The makers of Napoleon Dynamite are back with another comedy that hinges on deriding ordinary people. At least the hysterically energetic Jack Black generates some sympathy.

Ignacio (Black) has grown up in a Oaxaca orphanage, forced into menial labour by the monks he aspires to join. But he also harbours a desire to become a luchador and take on the notorious Ramses (Gonzalez) in the ring. Using the wrestler name Nacho, he finds a training partner, the rake-thin Esqueleto (Jiménez), and they're amazed how much they earn when they lose. Which is all the time. Yes, Ignacio has a way to go before he faces Ramses. Especially as he also hopes to impress a hot new nun (de la Reguera).

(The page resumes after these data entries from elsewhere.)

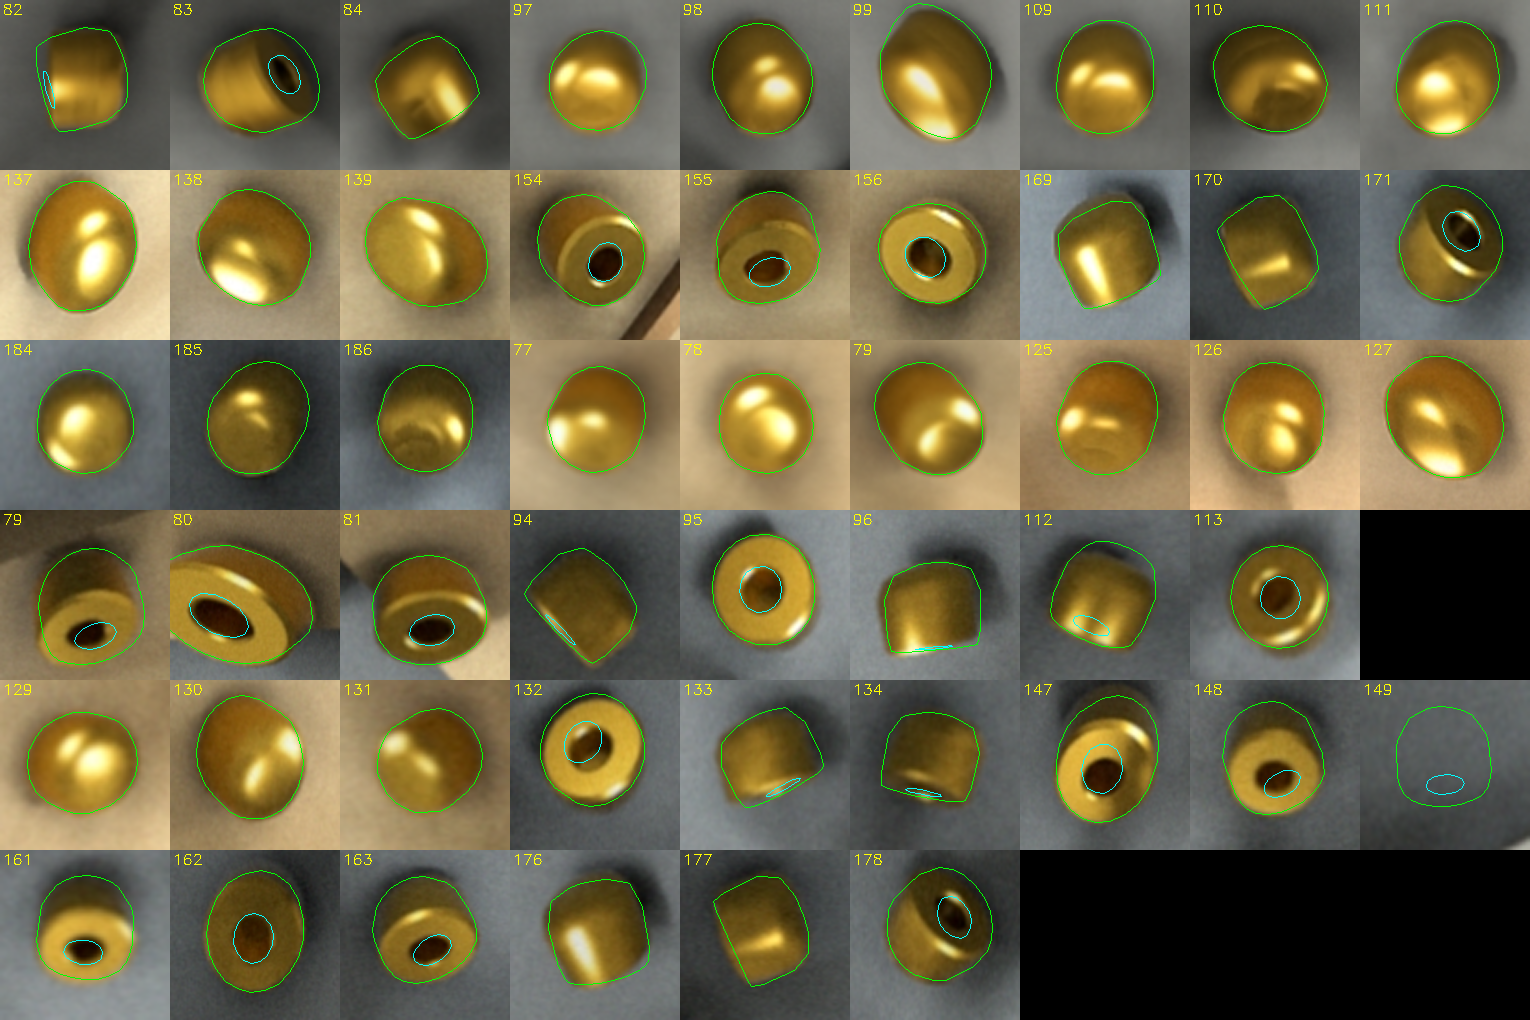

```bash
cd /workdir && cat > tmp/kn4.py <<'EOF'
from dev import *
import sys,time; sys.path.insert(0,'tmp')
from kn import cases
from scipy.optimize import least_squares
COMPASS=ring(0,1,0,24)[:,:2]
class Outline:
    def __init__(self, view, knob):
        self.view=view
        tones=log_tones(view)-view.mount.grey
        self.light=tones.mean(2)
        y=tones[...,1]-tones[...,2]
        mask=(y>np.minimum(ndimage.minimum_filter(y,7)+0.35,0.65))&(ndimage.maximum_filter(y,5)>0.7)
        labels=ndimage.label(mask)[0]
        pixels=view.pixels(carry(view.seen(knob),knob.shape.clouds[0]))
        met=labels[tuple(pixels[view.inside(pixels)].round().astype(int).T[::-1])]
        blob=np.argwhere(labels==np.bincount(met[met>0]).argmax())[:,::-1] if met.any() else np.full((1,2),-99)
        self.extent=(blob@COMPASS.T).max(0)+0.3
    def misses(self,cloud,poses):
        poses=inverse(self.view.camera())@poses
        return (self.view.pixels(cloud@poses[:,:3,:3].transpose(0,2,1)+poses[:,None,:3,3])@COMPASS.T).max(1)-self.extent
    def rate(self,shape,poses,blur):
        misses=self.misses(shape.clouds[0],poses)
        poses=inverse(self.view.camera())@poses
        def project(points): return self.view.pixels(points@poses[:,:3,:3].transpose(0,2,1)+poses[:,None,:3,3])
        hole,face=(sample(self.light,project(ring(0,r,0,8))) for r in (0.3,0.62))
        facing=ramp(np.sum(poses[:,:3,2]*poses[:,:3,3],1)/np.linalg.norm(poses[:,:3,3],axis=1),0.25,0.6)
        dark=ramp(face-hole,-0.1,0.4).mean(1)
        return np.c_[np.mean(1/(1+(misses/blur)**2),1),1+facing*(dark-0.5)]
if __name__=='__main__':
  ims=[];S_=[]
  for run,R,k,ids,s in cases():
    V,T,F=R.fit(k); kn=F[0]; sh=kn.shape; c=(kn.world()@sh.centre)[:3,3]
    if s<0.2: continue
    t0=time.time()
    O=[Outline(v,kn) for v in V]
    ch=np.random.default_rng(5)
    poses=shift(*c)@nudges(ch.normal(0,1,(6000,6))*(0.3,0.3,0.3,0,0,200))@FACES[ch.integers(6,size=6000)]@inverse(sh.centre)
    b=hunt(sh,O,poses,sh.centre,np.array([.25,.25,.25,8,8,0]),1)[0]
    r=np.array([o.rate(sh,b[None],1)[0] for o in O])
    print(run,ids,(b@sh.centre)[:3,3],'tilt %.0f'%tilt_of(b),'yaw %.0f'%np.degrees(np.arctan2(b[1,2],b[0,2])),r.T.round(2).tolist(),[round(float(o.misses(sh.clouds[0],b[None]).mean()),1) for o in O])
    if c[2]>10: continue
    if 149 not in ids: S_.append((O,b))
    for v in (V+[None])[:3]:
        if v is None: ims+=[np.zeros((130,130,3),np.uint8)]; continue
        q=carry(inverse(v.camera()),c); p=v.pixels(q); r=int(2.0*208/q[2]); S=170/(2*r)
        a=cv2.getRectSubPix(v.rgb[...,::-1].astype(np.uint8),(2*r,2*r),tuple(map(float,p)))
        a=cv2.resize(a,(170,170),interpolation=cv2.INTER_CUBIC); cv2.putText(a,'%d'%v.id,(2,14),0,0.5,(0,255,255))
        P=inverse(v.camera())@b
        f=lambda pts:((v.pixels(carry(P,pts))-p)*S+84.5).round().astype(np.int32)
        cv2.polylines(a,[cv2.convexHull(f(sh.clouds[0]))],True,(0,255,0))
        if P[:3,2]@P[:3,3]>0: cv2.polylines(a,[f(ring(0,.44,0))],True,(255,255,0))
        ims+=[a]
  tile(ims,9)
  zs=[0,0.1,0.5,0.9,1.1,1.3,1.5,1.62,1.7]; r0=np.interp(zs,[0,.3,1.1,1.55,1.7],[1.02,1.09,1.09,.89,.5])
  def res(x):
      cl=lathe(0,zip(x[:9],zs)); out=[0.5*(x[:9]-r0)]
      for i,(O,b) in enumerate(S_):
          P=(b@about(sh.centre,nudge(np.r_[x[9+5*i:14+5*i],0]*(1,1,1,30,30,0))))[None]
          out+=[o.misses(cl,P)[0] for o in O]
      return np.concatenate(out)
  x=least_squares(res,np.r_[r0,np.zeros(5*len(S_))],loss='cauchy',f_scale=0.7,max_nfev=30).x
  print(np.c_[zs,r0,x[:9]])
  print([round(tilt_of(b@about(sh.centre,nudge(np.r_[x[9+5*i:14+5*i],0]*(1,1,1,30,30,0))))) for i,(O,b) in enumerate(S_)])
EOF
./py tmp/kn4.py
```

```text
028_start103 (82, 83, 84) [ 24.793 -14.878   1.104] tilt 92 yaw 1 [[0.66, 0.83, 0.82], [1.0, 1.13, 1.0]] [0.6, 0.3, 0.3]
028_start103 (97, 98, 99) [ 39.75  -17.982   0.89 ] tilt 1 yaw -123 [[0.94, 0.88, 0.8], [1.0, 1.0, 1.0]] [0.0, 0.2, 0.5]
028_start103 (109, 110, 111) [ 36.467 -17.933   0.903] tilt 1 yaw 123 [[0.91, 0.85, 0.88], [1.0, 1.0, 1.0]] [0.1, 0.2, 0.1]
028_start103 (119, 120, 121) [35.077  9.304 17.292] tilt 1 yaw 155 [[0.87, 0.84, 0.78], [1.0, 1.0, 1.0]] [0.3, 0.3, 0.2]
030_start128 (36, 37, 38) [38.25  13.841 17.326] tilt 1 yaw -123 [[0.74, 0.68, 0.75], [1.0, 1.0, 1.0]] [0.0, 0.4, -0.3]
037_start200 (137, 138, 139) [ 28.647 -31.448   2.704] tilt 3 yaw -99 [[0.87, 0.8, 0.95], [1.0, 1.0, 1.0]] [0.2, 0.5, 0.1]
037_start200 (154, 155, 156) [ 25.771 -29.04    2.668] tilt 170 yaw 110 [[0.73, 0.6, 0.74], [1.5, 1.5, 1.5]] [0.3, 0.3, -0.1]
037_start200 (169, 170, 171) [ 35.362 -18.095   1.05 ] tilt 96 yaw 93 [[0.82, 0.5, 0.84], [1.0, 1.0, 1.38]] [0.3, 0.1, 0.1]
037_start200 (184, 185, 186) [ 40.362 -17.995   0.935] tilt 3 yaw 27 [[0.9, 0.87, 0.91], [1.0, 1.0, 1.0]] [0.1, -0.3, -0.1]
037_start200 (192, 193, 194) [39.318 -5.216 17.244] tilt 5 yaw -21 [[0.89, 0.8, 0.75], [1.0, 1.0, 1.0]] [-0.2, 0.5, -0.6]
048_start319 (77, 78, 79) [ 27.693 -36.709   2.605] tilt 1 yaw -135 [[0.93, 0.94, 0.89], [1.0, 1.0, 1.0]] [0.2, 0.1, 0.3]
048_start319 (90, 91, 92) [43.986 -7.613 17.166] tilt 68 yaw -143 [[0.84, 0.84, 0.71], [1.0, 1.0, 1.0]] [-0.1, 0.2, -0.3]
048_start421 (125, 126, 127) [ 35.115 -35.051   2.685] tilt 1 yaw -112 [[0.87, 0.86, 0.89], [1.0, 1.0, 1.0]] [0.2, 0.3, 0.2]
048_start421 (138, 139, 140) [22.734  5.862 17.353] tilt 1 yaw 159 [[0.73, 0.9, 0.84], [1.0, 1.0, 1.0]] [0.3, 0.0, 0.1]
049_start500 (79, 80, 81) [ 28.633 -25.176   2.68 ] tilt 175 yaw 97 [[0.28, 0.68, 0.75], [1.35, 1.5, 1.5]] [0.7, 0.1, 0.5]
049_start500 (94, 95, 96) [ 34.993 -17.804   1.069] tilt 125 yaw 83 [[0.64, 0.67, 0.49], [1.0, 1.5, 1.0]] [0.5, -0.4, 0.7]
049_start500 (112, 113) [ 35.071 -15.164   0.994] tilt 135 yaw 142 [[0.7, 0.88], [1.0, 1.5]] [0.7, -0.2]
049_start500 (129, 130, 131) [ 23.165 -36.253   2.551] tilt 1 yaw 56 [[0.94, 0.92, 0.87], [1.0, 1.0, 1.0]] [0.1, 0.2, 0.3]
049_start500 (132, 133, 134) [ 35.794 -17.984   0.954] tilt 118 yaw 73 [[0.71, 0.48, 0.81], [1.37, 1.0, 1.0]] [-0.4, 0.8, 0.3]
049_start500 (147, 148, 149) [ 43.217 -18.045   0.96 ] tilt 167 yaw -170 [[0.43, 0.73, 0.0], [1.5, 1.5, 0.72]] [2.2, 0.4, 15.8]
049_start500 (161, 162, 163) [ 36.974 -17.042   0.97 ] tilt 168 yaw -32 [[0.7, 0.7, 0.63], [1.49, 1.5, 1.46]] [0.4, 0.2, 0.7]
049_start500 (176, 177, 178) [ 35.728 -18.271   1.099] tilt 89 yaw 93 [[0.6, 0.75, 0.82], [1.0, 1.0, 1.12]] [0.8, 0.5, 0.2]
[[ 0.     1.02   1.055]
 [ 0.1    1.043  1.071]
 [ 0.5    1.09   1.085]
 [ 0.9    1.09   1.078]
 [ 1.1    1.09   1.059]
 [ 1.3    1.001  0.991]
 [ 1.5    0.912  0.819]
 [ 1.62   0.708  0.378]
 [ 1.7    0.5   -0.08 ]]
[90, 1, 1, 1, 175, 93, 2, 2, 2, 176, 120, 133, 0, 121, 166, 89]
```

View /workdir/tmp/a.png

As with his previous film, director-cowriter Hess delights in ridiculing normal people for their age, weight, ethnicity, faith, anything he can make fun of. And he does it in the same languorous style, simply pointing his camera at a face and asking us to laugh at it. But this is actually rather offensive, especially when you're making a film set in a Mexican monastery and half of the humour is supposed to come from silly English accents and religious beliefs.

The slow pacing only rarely allows the wackiness to blossom into something sublime. Although there here are moments of genius, such as the hilariously outrageous fight sequences, which are brilliantly choreographed. Overall the film is charming and goofy, but only rarely laugh-out-loud amusing. The worst bit is the pointless and unfunny training montage that asks us to find underpants, cowpats and bee stings inherently comical.

Hess clearly doesn't understand that genuine comedy needs context. His strain of humour is of the cruel post-Gen X variety, valuing mockery above wit. So this film's only salvation is its adept cast, who all give heartfelt performances that win us over. Black is encouraged to go for broke, with unrestrained physical silliness so cartoonish that it's amazing we engage with Ignacio as much as we do. Black and Jiménez emerge as a terrific movie duo, which makes us wish the film had a sharper director to bring them to life.